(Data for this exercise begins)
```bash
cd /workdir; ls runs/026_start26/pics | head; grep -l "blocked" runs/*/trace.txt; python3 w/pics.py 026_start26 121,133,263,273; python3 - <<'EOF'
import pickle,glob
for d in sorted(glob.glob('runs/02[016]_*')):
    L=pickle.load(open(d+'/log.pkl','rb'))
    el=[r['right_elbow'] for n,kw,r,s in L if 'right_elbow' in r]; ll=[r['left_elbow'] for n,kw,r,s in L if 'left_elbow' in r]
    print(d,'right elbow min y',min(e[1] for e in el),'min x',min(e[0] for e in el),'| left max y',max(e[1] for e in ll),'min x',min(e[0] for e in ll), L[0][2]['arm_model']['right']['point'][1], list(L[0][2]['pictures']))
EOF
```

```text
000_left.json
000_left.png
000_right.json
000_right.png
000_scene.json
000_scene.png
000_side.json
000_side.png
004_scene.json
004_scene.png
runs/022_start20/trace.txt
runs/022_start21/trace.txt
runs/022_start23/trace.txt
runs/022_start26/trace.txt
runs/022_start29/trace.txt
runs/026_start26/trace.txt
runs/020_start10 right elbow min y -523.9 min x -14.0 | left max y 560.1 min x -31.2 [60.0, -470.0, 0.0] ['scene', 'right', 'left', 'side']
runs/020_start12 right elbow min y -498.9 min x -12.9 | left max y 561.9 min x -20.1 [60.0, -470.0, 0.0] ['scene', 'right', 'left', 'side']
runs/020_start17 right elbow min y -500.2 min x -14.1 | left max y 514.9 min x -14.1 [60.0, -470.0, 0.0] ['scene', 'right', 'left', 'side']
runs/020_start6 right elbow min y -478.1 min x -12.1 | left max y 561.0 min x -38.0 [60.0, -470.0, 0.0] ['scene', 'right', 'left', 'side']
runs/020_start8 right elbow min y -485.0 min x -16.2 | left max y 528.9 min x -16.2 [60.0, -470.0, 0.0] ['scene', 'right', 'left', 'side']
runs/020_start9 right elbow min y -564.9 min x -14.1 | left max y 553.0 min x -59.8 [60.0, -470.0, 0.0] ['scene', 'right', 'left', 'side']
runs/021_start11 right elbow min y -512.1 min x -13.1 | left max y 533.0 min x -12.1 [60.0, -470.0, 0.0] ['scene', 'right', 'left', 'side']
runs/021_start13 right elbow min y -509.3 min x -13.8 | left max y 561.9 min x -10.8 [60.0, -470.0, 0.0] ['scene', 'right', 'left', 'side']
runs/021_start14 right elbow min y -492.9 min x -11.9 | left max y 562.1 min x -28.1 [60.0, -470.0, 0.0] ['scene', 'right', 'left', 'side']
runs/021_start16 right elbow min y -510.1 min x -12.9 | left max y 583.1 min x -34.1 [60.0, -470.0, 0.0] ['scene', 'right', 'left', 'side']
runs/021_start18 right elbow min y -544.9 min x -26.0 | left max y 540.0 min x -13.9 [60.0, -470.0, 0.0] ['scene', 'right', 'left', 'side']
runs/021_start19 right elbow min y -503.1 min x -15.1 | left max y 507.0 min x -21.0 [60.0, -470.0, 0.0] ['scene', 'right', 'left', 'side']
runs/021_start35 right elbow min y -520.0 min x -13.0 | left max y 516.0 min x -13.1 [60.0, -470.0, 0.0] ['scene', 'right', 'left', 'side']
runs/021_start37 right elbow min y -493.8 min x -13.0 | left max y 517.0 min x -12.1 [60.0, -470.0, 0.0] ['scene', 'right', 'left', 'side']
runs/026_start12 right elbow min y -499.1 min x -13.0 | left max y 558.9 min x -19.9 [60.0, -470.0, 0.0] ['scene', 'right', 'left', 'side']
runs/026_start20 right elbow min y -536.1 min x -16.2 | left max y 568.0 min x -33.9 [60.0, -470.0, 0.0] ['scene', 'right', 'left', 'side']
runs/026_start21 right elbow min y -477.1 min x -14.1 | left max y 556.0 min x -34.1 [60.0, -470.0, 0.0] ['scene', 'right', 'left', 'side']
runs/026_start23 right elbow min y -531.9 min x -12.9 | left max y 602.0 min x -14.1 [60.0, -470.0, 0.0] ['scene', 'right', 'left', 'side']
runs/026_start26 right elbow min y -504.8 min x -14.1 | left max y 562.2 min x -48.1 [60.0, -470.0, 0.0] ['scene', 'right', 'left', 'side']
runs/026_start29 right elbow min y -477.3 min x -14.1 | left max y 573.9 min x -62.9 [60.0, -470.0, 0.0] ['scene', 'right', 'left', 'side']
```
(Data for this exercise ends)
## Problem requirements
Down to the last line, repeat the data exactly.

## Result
```bash
cd /workdir; ls runs/026_start26/pics | head; grep -l "blocked" runs/*/trace.txt; python3 w/pics.py 026_start26 121,133,263,273; python3 - <<'EOF'
import pickle,glob
for d in sorted(glob.glob('runs/02[016]_*')):
    L=pickle.load(open(d+'/log.pkl','rb'))
    el=[r['right_elbow'] for n,kw,r,s in L if 'right_elbow' in r]; ll=[r['left_elbow'] for n,kw,r,s in L if 'left_elbow' in r]
    print(d,'right elbow min y',min(e[1] for e in el),'min x',min(e[0] for e in el),'| left max y',max(e[1] for e in ll),'min x',min(e[0] for e in ll), L[0][2]['arm_model']['right']['point'][1], list(L[0][2]['pictures']))
EOF
```

```text
000_left.json
000_left.png
000_right.json
000_right.png
000_scene.json
000_scene.png
000_side.json
000_side.png
004_scene.json
004_scene.png
runs/022_start20/trace.txt
runs/022_start21/trace.txt
runs/022_start23/trace.txt
runs/022_start26/trace.txt
runs/022_start29/trace.txt
runs/026_start26/trace.txt
runs/020_start10 right elbow min y -523.9 min x -14.0 | left max y 560.1 min x -31.2 [60.0, -470.0, 0.0] ['scene', 'right', 'left', 'side']
runs/020_start12 right elbow min y -498.9 min x -12.9 | left max y 561.9 min x -20.1 [60.0, -470.0, 0.0] ['scene', 'right', 'left', 'side']
runs/020_start17 right elbow min y -500.2 min x -14.1 | left max y 514.9 min x -14.1 [60.0, -470.0, 0.0] ['scene', 'right', 'left', 'side']
runs/020_start6 right elbow min y -478.1 min x -12.1 | left max y 561.0 min x -38.0 [60.0, -470.0, 0.0] ['scene', 'right', 'left', 'side']
runs/020_start8 right elbow min y -485.0 min x -16.2 | left max y 528.9 min x -16.2 [60.0, -470.0, 0.0] ['scene', 'right', 'left', 'side']
runs/020_start9 right elbow min y -564.9 min x -14.1 | left max y 553.0 min x -59.8 [60.0, -470.0, 0.0] ['scene', 'right', 'left', 'side']
runs/021_start11 right elbow min y -512.1 min x -13.1 | left max y 533.0 min x -12.1 [60.0, -470.0, 0.0] ['scene', 'right', 'left', 'side']
runs/021_start13 right elbow min y -509.3 min x -13.8 | left max y 561.9 min x -10.8 [60.0, -470.0, 0.0] ['scene', 'right', 'left', 'side']
runs/021_start14 right elbow min y -492.9 min x -11.9 | left max y 562.1 min x -28.1 [60.0, -470.0, 0.0] ['scene', 'right', 'left', 'side']
runs/021_start16 right elbow min y -510.1 min x -12.9 | left max y 583.1 min x -34.1 [60.0, -470.0, 0.0] ['scene', 'right', 'left', 'side']
runs/021_start18 right elbow min y -544.9 min x -26.0 | left max y 540.0 min x -13.9 [60.0, -470.0, 0.0] ['scene', 'right', 'left', 'side']
runs/021_start19 right elbow min y -503.1 min x -15.1 | left max y 507.0 min x -21.0 [60.0, -470.0, 0.0] ['scene', 'right', 'left', 'side']
runs/021_start35 right elbow min y -520.0 min x -13.0 | left max y 516.0 min x -13.1 [60.0, -470.0, 0.0] ['scene', 'right', 'left', 'side']
runs/021_start37 right elbow min y -493.8 min x -13.0 | left max y 517.0 min x -12.1 [60.0, -470.0, 0.0] ['scene', 'right', 'left', 'side']
runs/026_start12 right elbow min y -499.1 min x -13.0 | left max y 558.9 min x -19.9 [60.0, -470.0, 0.0] ['scene', 'right', 'left', 'side']
runs/026_start20 right elbow min y -536.1 min x -16.2 | left max y 568.0 min x -33.9 [60.0, -470.0, 0.0] ['scene', 'right', 'left', 'side']
runs/026_start21 right elbow min y -477.1 min x -14.1 | left max y 556.0 min x -34.1 [60.0, -470.0, 0.0] ['scene', 'right', 'left', 'side']
runs/026_start23 right elbow min y -531.9 min x -12.9 | left max y 602.0 min x -14.1 [60.0, -470.0, 0.0] ['scene', 'right', 'left', 'side']
runs/026_start26 right elbow min y -504.8 min x -14.1 | left max y 562.2 min x -48.1 [60.0, -470.0, 0.0] ['scene', 'right', 'left', 'side']
runs/026_start29 right elbow min y -477.3 min x -14.1 | left max y 573.9 min x -62.9 [60.0, -470.0, 0.0] ['scene', 'right', 'left', 'side']
```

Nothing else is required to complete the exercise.